As we are now coming into Spring, right after observing the rest of the world celebrating the Lunar New Year, and welcoming the year of the Tiger. This year is said to be a year of positive changes and we are all hoping for that as manufacturers continue to evaluate their supply chains to fill gaps caused by persistent disruptions.
The list below highlights what the new year will bring for our industry with the latest quarterly roundup of news surrounding the global electronics component market.
After a whole year of unpredictable turbulences for the supply chain caused mainly by the COVID-19 pandemic and the global chip shortage, we finally started to see a bright light at the end of the tunnel getting closer to us. This didn’t last long as we have been dramatically hit by the unexpected Russian invasion of Ukraine causing further disruptions to the already fragile supply chain.
Our thoughts are with all of the families on all involved sides who are affected by this tragedy, and we hope that both parties find a peaceful solution to the conflict without any more heart-wrenching consequences.
The ongoing Ukraine conflict may further affect the global supply chains as Ukraine produces 50% of the world’s semiconductor-grade neon, the key ingredient for making chips. On the other hand, Russia provides the United States with more than a third of its palladium, a rare metal required to produce semiconductors.
Lead-time Issues, Negative Price Trends, and Component Shortages
Extreme long lead times, negative price trends, and raw material shortages are here to stay for another while. According to our industry experts, the situation is unlikely to improve until at least 2023. However, due to higher inflation and rising interest rates, we may see some slowdown in demand at the end of the year.
It is advised that long-term planning in the supply chain should remain the new normal throughout the whole of 2022 and well into 2023.
Prices continue to rise throughout the whole supply chain due to further raw material, shipping, and production cost increases contributing to this.
The gold price has recently gone up after staying relatively stable for a while.

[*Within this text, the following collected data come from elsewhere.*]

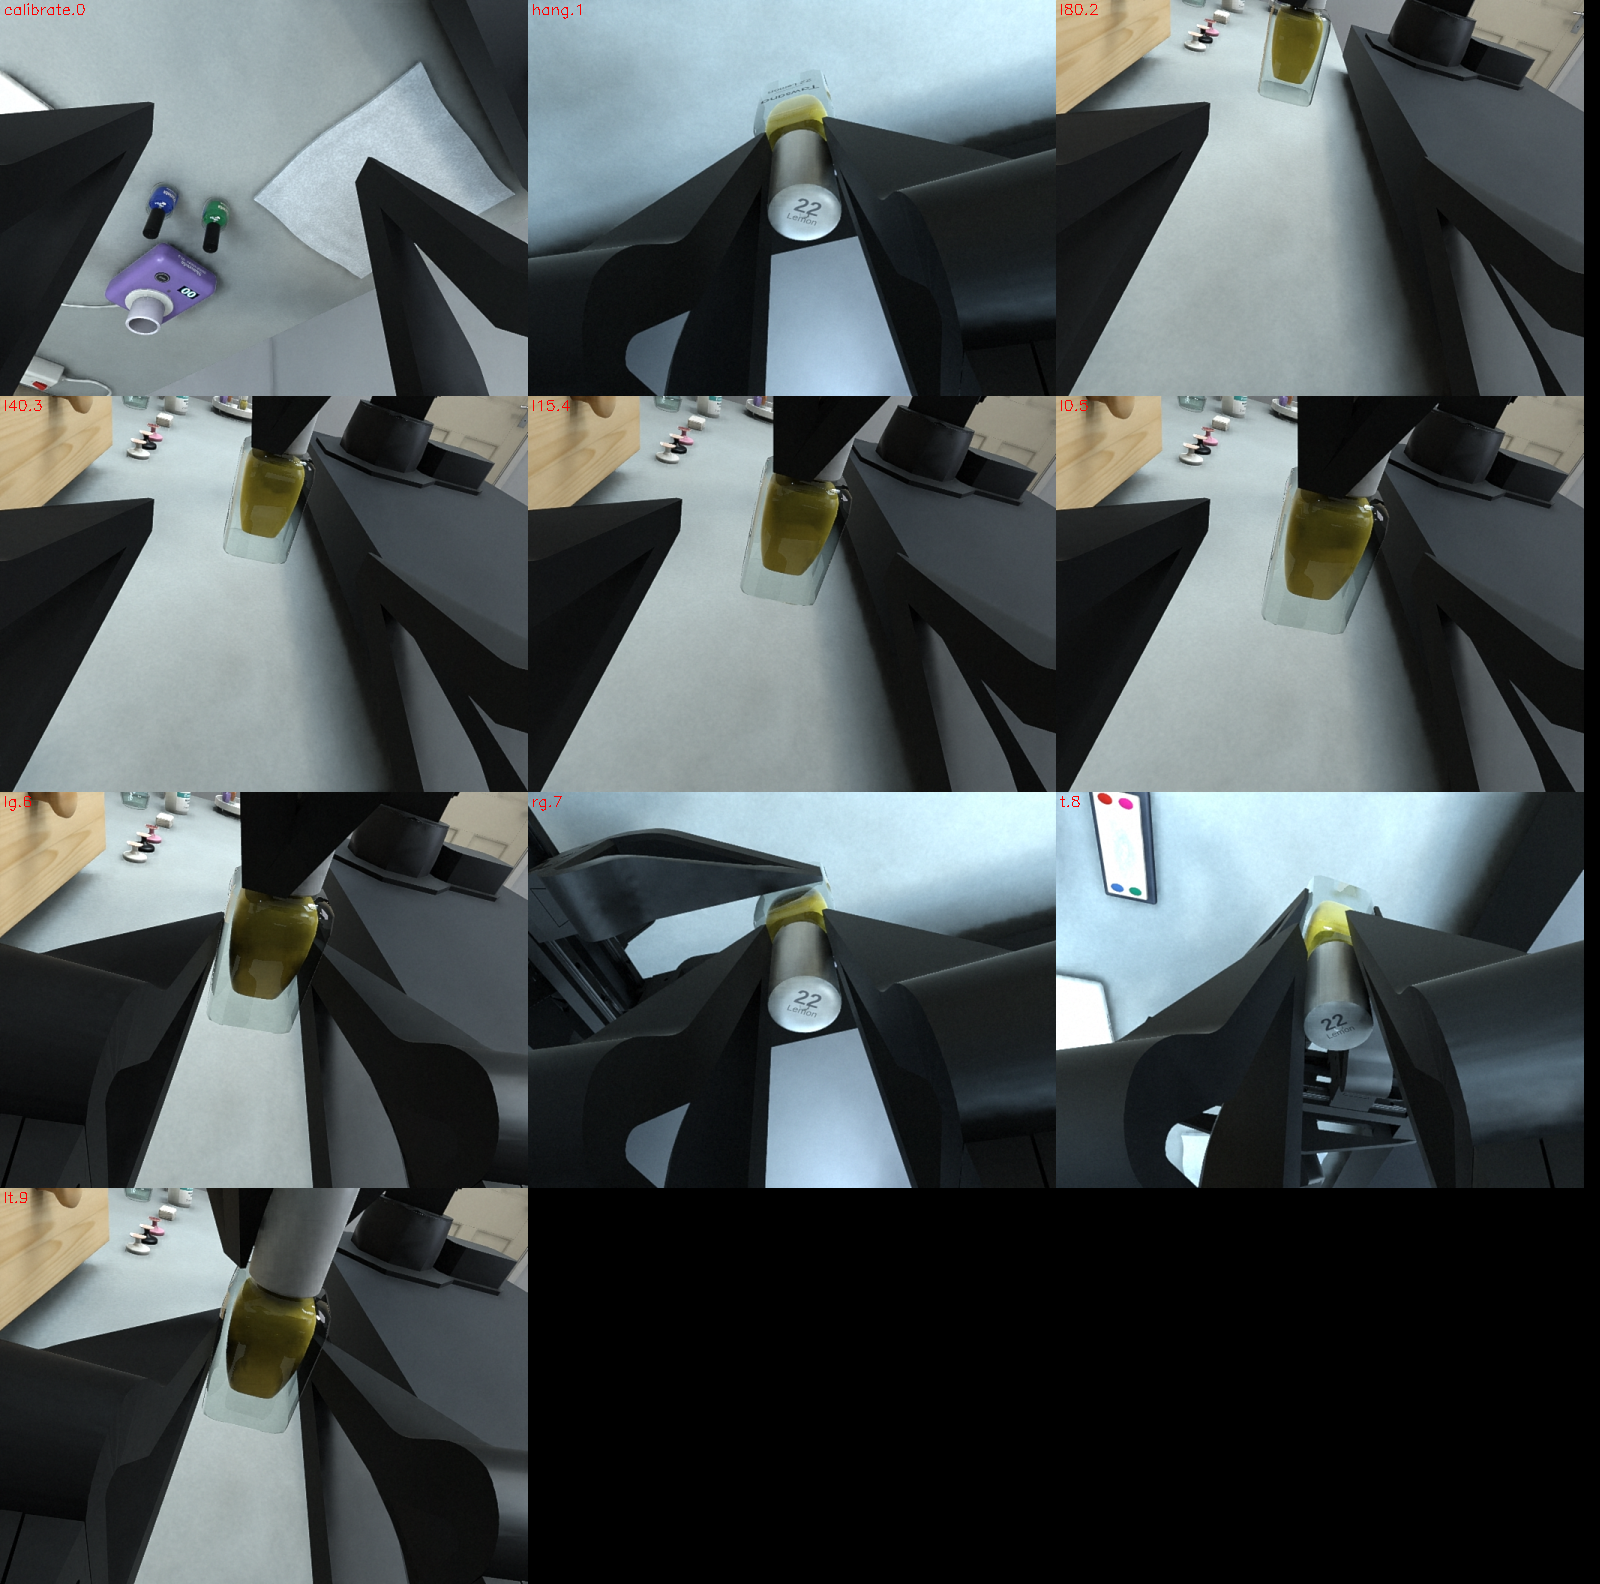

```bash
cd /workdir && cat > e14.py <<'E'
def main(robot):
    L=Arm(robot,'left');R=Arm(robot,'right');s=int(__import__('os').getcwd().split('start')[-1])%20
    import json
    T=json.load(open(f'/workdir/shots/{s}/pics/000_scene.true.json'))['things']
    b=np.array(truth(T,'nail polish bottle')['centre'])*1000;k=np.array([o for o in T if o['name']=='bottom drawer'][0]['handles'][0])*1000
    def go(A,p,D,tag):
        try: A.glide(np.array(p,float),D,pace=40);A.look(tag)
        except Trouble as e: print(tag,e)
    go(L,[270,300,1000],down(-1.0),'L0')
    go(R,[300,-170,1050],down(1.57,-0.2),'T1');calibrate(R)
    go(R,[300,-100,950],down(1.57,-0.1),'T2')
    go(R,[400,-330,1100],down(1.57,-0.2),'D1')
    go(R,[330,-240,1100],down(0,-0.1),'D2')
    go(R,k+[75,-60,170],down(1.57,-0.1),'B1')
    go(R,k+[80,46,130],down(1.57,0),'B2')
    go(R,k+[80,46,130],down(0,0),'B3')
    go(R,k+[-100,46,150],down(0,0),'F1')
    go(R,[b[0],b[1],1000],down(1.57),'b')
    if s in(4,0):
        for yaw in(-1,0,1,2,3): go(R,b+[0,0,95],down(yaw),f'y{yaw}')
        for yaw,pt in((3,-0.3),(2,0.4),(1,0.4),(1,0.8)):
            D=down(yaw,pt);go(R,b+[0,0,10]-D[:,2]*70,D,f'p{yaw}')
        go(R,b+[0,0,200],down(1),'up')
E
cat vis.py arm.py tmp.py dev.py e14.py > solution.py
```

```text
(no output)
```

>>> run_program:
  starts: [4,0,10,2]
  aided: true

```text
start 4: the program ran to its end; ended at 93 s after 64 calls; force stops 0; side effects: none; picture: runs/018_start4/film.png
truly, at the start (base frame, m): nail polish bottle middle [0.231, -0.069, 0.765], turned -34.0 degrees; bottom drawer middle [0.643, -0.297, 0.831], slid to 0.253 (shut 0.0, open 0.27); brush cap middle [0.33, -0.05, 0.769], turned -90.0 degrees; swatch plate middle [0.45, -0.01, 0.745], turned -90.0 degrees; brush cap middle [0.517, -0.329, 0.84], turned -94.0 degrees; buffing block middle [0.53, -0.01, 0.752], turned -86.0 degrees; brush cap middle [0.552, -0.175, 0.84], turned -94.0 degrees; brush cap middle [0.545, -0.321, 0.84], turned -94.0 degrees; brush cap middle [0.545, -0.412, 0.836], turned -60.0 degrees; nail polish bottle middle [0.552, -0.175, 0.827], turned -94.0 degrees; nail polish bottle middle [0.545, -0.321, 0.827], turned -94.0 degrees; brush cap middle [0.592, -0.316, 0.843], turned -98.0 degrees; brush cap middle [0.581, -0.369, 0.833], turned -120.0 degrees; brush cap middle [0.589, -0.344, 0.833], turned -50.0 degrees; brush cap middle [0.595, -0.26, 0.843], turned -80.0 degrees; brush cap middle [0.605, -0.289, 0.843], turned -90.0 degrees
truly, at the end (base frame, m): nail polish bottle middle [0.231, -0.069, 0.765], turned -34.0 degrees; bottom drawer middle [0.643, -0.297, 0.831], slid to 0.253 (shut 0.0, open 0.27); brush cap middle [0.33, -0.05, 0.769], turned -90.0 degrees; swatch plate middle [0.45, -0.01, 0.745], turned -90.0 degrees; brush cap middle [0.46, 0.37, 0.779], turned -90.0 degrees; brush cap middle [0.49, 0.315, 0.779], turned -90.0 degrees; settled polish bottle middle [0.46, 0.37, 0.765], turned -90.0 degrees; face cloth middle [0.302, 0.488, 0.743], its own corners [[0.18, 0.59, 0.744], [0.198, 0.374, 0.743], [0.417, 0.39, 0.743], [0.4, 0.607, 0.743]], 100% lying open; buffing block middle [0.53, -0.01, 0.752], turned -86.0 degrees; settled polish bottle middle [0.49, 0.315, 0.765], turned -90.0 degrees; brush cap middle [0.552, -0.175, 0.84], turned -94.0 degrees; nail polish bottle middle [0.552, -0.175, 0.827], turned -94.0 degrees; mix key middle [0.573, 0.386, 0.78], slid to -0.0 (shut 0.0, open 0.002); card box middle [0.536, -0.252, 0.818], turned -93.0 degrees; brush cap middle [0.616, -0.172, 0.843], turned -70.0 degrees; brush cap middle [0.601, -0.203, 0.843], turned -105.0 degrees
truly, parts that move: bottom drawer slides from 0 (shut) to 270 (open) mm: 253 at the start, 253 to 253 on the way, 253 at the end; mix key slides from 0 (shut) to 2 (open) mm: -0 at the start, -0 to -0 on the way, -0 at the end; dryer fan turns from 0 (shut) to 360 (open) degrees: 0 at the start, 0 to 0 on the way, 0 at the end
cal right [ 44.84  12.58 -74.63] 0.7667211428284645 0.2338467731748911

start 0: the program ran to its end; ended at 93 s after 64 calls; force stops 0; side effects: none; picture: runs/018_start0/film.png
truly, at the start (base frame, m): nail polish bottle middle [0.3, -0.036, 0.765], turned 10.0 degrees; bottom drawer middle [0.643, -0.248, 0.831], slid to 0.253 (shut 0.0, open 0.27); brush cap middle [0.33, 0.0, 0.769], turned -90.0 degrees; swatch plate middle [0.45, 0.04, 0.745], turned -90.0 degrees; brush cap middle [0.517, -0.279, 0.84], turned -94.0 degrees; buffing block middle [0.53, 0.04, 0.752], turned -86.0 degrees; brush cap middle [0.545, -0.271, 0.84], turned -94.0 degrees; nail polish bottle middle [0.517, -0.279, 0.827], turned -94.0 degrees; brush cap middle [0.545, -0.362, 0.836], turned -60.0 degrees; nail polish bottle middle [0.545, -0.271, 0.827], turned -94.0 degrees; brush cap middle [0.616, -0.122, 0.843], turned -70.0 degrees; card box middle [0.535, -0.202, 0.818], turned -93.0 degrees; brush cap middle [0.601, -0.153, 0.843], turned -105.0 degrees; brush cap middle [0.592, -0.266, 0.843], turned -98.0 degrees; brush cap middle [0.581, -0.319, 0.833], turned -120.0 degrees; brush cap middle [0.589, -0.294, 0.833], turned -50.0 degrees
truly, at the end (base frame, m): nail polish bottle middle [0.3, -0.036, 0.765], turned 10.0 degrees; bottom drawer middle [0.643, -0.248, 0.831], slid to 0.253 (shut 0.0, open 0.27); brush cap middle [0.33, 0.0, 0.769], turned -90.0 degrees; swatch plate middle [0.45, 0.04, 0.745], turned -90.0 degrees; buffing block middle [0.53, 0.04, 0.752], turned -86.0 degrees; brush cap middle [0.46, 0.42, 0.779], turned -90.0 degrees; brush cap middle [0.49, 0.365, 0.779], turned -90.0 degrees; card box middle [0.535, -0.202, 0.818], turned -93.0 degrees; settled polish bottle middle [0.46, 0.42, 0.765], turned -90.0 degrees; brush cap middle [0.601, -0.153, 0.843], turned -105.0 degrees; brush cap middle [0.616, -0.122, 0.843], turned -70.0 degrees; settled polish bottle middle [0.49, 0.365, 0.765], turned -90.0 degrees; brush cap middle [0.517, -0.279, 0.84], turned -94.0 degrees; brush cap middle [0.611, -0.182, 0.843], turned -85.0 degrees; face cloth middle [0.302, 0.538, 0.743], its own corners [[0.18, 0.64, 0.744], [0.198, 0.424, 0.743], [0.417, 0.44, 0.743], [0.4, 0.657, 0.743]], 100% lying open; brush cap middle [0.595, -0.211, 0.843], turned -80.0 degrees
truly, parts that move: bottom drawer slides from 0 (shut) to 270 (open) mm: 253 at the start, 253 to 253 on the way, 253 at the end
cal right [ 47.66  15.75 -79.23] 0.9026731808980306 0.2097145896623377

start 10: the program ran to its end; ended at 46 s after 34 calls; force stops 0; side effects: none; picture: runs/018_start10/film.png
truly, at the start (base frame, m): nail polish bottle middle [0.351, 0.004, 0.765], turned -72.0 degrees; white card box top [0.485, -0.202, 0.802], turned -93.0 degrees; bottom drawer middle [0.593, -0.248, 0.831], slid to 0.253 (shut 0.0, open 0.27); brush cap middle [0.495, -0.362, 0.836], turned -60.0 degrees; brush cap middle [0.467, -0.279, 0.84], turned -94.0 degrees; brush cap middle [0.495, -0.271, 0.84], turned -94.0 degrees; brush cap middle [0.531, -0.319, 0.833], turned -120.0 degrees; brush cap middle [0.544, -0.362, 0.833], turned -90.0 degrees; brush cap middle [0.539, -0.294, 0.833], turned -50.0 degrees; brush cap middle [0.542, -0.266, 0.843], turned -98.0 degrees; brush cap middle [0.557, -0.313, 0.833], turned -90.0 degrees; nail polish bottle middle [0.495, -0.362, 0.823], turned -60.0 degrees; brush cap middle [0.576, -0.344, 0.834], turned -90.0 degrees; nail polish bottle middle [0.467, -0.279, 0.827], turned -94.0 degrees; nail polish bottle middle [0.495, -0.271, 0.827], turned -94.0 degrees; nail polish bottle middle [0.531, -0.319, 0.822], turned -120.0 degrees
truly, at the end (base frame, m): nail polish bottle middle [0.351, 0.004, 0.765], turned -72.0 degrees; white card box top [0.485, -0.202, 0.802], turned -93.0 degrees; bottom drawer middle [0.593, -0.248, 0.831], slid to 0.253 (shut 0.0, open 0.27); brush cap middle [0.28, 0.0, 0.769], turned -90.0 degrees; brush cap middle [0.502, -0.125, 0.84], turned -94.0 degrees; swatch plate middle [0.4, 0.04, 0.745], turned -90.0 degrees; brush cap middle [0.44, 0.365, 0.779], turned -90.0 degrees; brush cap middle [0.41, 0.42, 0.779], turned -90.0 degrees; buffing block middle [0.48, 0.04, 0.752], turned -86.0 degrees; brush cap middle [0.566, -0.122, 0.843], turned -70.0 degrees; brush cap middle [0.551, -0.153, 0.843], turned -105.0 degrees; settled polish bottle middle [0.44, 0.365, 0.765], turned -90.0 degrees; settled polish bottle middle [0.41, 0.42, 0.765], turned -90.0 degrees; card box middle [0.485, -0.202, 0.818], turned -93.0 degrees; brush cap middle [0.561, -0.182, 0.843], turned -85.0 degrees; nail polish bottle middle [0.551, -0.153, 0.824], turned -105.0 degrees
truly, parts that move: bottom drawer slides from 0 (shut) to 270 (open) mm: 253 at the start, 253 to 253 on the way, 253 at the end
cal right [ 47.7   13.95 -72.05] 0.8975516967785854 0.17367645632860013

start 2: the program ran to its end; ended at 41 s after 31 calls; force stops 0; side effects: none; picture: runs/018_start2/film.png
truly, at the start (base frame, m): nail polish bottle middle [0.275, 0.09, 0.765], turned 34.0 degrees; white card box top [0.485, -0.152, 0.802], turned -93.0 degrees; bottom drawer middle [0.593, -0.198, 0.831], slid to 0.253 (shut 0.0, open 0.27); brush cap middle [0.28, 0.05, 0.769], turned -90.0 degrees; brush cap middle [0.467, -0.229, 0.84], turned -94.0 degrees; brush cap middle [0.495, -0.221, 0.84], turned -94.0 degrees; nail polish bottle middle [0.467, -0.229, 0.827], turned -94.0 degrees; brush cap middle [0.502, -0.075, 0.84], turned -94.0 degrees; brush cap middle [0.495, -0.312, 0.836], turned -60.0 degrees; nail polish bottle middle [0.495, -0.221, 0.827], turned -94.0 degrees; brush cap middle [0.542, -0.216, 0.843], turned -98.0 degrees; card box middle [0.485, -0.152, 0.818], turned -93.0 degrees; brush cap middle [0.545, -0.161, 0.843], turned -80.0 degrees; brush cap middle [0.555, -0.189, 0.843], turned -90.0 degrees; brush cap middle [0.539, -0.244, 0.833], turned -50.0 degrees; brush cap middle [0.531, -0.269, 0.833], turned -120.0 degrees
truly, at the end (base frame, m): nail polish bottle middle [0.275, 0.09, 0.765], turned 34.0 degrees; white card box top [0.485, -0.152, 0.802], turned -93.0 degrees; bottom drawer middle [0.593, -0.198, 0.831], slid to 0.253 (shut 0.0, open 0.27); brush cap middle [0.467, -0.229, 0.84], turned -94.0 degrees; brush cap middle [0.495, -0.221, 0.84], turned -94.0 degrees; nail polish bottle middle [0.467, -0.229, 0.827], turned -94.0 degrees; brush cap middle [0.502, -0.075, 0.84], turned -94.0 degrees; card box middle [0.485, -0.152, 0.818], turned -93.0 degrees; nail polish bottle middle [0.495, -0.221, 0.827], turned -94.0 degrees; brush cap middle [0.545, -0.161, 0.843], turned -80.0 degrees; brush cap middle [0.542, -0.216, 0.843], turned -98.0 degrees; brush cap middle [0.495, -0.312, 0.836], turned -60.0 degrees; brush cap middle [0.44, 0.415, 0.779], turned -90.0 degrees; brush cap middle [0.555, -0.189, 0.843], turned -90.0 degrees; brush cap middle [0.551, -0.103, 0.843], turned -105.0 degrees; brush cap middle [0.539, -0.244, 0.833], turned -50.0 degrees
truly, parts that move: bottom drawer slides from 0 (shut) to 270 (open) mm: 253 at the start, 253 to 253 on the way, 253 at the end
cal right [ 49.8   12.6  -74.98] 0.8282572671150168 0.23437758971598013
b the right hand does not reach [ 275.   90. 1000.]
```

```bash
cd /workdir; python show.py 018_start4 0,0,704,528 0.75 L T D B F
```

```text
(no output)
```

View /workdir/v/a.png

Gold is up 13,49% from last year standing at $1967.77/oz.
Silver has remained relatively steady trading at $25,295/oz.
Copper costs are affecting the prices of cables, PCBs, and other technologies that rely upon the commodity. Copper prices are up by 8.5% from last year standing at $4,4975/lb.
Palladium price has recently hit new highs of £60,67/g growing by 5% in the last month as Russia accounts for 40% of the global palladium supply.
Neon-grade surges are expected throughout 2022 as Russia’s attack on Ukraine halts half of the world’s neon output for chips.
Oil hits a new 14-year high at $139 per barrel.
Fuel prices constantly increasing as the average cost of petrol on UK forecourts stands at 163.5p.
The current situation on the material markets is not improving as it will most likely continue well into 2022 and even further until the start of 2023. However, recent inflation pressure and rising interest rates may cause slowdowns in demand and we can expect some stabilization.